This is the day when we Christians celebrate the resurrection of Jesus from the dead.
Trying to understand this is a bit like trying to understand four-dimensional mathematics. While it is certainly possible to talk about such a creature, even write the equations out, it is actually impossible to create a physical representation of such equations. The so-called four-dimensional cube - the teseract - exists only as a theoretical construct for the very practical reason that there is no fourth physical dimension for the next set of angles to project 90 degress out from. Does a teseract exist? The equations certainly say so.
The analogy, like all such, is imperfect. The risen Christ is a reality for us; but, like the teseract, of what that reality consists is something we cannot grasp. Part of the problem in dealing with the question of the resurrection of Jesus is the simple fact that this is not something for which we have any categories for understanding. This is not a resuscitation, a "coming back to life" in the way medical science does for us. It isn't anything anyone has experienced, before or since. That it is, we declare without fear. What it is, well, how do you talk about something for which there not ony is no precedent, but no understanding?

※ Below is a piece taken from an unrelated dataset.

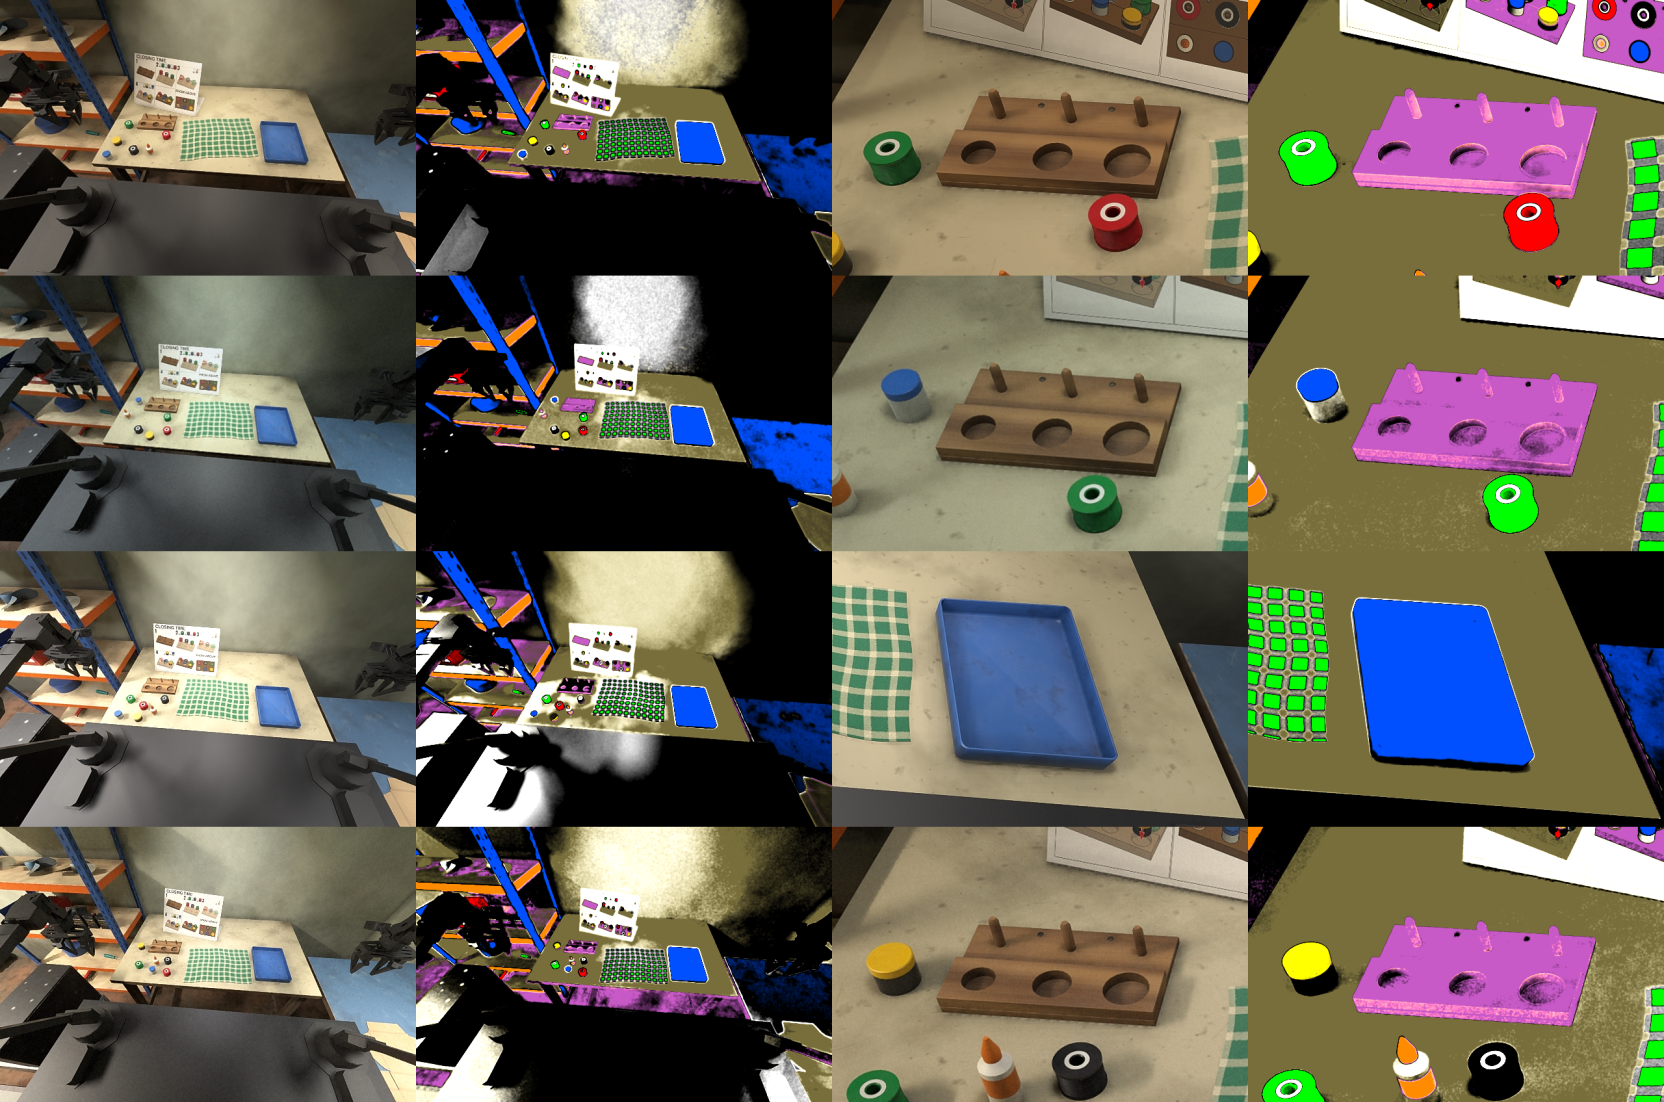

Jesus tried with the Sadducees, who tried to trip up Jesus with questions about the law and its applicability after the resurrection. Paul tried in his letter to the Corinthians when he wrote about "spiritual bodies", although one gets the sense from reading the passage in the fifteenth chapter that Paul is straining to make sense without conceding the completely "new" involved. When presenting various bits of resurrection accounts, there are hints of this wholly new reality in the confession that various people who knew Jesus did not recognize him. How could they? They were confronted not with the Jesus with whom they were familiar, but Jesus raised from the dead. Not "brought back to life" like Lazarus, say, or the boy raised by Elijah in the Old Testament, or the girl raised by Jesus. This is something wholly new, wholly different - a taste of what is to come.
We stand in the light of this new day, this day when we remember that everything has, indeed, changed, and rather than sit around and try to figure out "the physics of resurrection", say, or "the biology of the New Creation" - we need to declare the reality of the resurrection for us. We need to live as if this new reality were completely around us - and have eyes to see where it peeks at us through the shadows.
We need to have the faith that stands in the graveyard and does a little dance. The grave upon which we dance is our own. Not just the little plot of land in which our dead bodies will be placed (or, in my case, where a little marker will be placed because my ashes will be scattered somewhere); but this whole world whose first unspoken assumption is that this little plot of land is the final answer. We see it in our politics. We see it in our culture. We see it in our medical science where death, not dehumanization through the imposition of technology, is "the enemy". We see it in our art. We try to shield our children from the reality of death, claiming "they won't understand", when I have come to remember and see in my childrens' eyes and words that there isn't much to understand, and they get it just fine. Just as I did.
How hard is it to understand? It is part of our set of reality, after all.
Resurrection, though . . . Just dance, man. Find the beat and go.